If, as we have noted in this space this week, the Church cannot escape its past and if the Church is influenced in both negative and positive ways by its history and tradition, it seems like we ought to embrace this history in order to examine it. It’s ours anyway; we belong to it. Why not learn from it? Why not study the things we find misguided so we can avoid them in our time today and incorporate the things that might actually benefit our spiritual formation and our passing on of the faith?
I’ll conclude my thoughts on Dr. Keith Stanglin’s article “Restorationism and Church History: Strange Bedfellows?” with today’s post. Honestly, this has been much more a re-hash of his work — not too much original thought from me.
Keith suggests we engage in what a lot of people call “retrieval theology.”
“This is not a call to re-create or ape the faith and practice of a specific time or place from the past; not every thought or practice in church history is equally good or relevant for us. It means learning from the wisdom of our ancestors and appropriating the best that it has to offer for the sake of the church today.”
There are many valid and good reasons for embracing all of church history. One, it gives us our identity; knowing our past helps us know who we are and from where we came. Two, it gives us wisdom; most of the questions and debates we face today have been handled or anticipated at some point in the church’s history. Third, we could gain some needed perspective from the study of church history; the history calls us to a holy balance. Knowing the history of our practices and traditions will help us recognize the swing of the pendulum over time. Then we can start to get a good idea of the pendulum’s position and direction and momentum. Then we’ll be better equipped to take the pendulum where it needs to go or, as Keith puts it, “to stand in its way and push back before it goes too far.”
Studying church history can confirm or challenge our interpretations of Scripture. Maybe this is one of the main reasons we resist it. We like to think our interpretation and practices are pure and strictly biblical and come from an un-biased heart. I know that’s what a lot of us have thought. I remember being told at an early age that if everybody in the world would just read the Bible with clear eyes and an open, honest heart, without any preconceived notions, then everybody would believe and worship just like we do. I still occasionally hear versions of that today! When will we admit that a lot of our “distinctives” in Churches of Christ are not born of slam-dunk biblical arguments or unambiguous passages of Scripture? Most of our distinctive practices are not wrong — I think I’d argue they are all faithful and good and beneficial to a life of discipleship to Jesus. But our arguments come from history, not from Scripture. Every Sunday communion and acappella worship and baptism for the forgiveness of sins comes from what our own guy Everett Ferguson calls “historical foreground.” It’s the historical norm that confirms no baptizing for the dead AND observing the Lord’s Meal every Lord’s Day.

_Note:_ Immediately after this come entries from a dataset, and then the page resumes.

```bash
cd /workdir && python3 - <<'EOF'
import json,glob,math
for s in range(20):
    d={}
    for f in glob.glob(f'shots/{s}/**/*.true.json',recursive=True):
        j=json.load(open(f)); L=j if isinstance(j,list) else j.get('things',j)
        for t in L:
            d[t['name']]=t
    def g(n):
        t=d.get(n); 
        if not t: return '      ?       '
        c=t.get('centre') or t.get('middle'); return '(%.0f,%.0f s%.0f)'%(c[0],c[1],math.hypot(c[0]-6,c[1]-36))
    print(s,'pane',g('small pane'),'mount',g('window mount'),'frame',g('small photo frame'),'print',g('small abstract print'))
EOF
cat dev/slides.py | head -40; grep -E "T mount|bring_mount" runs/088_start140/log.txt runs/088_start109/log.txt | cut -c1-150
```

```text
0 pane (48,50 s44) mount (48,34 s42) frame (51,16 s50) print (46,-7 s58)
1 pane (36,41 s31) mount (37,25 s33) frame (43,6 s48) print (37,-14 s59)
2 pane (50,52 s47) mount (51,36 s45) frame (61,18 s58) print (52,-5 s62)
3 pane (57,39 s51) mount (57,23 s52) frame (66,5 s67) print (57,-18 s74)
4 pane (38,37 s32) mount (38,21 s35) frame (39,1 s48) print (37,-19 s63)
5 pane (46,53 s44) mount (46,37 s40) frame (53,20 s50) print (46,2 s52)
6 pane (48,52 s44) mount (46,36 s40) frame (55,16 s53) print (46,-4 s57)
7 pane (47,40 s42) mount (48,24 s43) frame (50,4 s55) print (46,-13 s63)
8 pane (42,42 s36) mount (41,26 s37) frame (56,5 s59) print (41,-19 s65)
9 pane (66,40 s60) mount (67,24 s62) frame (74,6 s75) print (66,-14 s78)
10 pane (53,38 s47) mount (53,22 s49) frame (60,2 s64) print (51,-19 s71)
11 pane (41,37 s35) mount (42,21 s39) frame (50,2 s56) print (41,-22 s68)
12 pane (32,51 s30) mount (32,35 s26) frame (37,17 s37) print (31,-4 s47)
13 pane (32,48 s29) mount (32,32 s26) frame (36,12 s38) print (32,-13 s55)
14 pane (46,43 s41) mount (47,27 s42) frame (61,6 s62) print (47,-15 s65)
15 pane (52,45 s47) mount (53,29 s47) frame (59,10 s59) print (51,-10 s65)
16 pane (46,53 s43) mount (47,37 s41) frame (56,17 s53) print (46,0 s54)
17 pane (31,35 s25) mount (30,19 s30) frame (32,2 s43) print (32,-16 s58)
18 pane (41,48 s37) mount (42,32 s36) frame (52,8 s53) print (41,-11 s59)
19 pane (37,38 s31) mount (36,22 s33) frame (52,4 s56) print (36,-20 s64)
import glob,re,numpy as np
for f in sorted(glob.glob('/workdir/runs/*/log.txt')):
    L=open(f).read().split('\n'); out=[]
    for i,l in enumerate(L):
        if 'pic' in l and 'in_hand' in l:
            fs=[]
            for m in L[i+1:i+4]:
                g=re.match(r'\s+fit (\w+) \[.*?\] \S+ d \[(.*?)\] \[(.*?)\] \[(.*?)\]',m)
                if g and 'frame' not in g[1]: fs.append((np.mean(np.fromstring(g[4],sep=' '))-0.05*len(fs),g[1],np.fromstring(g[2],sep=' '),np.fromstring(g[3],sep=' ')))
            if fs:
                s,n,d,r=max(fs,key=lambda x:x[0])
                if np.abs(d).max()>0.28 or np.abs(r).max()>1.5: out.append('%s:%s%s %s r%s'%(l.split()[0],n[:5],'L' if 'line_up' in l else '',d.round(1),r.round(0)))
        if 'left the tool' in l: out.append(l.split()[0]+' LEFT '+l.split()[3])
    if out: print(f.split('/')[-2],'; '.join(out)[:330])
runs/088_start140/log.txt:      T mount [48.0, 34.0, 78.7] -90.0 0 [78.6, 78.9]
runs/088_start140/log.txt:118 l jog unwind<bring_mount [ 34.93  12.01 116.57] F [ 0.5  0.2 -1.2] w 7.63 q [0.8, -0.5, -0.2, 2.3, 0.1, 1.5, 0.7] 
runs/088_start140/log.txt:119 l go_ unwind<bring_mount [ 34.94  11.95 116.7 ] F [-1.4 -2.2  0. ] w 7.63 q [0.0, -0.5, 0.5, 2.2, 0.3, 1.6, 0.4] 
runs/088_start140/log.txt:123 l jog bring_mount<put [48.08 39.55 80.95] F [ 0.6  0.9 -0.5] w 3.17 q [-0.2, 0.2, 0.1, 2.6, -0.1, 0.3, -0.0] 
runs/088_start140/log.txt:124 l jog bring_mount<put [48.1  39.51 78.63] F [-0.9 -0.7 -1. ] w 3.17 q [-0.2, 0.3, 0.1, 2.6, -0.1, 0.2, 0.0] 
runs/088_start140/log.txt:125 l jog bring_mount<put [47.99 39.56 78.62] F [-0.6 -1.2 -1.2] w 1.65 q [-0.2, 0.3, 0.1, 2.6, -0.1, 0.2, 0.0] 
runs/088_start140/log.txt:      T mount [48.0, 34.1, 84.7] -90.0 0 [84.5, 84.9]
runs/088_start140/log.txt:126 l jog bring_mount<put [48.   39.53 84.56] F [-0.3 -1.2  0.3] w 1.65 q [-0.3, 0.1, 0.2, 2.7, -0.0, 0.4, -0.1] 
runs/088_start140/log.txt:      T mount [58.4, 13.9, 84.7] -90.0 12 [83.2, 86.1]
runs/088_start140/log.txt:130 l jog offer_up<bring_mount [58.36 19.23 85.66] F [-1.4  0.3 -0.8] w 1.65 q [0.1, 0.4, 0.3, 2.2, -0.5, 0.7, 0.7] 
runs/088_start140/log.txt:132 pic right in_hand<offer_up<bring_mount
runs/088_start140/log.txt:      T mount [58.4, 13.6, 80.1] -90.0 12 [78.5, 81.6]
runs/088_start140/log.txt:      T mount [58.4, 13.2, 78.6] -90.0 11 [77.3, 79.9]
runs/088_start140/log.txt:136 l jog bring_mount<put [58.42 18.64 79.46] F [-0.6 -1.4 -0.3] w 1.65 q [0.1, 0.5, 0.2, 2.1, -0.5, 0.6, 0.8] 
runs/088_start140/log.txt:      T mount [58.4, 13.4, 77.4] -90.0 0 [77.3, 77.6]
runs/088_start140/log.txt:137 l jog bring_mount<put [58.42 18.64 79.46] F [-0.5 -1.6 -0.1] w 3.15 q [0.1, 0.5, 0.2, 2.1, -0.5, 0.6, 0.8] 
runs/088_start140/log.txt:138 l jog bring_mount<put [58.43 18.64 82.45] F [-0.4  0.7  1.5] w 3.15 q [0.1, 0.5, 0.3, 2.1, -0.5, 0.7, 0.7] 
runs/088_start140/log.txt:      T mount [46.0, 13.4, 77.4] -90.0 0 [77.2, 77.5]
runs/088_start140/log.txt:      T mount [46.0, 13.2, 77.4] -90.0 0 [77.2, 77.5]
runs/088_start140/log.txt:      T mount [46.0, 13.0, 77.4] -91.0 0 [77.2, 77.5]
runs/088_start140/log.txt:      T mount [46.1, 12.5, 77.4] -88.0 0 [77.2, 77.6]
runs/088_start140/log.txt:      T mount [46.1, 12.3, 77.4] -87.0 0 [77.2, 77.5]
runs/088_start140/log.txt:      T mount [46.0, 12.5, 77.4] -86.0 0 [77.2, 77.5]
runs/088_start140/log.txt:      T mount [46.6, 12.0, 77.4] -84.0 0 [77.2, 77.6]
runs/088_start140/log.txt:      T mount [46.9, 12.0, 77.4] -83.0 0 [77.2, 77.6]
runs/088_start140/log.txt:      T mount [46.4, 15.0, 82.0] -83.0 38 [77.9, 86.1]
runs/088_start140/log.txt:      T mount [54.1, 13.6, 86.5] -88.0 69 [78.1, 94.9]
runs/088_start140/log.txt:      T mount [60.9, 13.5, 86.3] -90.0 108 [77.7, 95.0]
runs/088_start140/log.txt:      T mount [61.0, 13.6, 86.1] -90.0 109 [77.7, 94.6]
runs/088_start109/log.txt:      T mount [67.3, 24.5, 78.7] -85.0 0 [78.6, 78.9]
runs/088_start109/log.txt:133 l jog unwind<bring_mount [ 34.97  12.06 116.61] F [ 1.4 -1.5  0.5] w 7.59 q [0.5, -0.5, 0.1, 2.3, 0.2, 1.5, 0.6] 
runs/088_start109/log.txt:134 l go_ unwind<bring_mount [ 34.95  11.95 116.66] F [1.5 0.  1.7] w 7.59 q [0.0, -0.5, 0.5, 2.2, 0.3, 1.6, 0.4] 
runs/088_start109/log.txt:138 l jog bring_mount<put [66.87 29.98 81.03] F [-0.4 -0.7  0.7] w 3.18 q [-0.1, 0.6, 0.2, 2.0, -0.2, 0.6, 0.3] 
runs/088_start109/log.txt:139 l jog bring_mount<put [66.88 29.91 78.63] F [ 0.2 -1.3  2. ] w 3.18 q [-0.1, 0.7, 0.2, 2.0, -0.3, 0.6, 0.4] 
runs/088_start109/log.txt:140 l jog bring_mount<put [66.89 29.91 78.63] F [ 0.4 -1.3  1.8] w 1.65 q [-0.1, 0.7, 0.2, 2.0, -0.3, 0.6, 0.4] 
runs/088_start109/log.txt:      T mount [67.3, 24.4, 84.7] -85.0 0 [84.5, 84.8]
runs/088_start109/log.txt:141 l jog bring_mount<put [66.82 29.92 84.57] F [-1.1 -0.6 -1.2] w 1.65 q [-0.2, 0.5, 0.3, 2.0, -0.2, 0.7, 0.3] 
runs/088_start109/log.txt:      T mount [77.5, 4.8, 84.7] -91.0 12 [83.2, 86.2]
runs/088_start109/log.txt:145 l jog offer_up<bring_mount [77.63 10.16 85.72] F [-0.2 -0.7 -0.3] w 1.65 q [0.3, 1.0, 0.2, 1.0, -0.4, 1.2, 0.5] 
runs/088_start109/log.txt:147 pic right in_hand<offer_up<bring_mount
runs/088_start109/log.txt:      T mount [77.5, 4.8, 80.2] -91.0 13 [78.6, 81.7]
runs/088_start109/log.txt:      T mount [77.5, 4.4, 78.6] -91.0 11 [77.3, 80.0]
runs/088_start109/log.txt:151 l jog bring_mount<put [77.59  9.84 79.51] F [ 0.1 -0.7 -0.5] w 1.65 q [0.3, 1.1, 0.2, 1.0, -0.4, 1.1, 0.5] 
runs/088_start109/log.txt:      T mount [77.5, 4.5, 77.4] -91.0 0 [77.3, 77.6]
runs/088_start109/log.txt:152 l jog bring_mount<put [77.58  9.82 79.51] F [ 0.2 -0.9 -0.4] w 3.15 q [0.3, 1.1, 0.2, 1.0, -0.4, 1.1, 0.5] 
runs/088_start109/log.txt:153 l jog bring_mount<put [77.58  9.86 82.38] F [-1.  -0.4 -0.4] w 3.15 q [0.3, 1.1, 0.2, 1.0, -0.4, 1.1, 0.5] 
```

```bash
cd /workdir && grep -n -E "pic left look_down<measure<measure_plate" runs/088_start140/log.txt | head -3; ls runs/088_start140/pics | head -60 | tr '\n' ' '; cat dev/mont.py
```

Finally, this concluding section from Keith’s article, with which I strongly agree and advocate:
“Restorationism and church history need not be an odd couple, but can be more like the dynamic duo. I personally applaud and support the genius of Thomas Campbell’s restoration vision: The unity of all Christians by means of restoration based on Scripture. Thus articulated, I stand behind the restoration vision. But I must take leave of any interpretation and application of Scripture in the church that seeks to bypass nearly two millennia of church history, or tries to read the Bible as if no one has read it before, or tries to do theology and worship as if they have not been done for the last 1,900 years. The “Bible only,” in this sense, has never worked.”
Retrieval theology is about embracing and knowing our past — all of it —in order to benefit the Church today and into the future. It requires the discipline of learning from our mistakes, the stamina to refuse to repeat bad decisions and bad practices, and the hard work of incorporating the good and faithful from our past into our present. It also demands a humility in the knowledge that we’re not the first ones to attempt to follow Jesus, we’re not the only ones, we’re not the only ones who have done some really good work by God’s grace, and we’re not the only ones who need God’s grace to cover us in the things we’ve really messed up.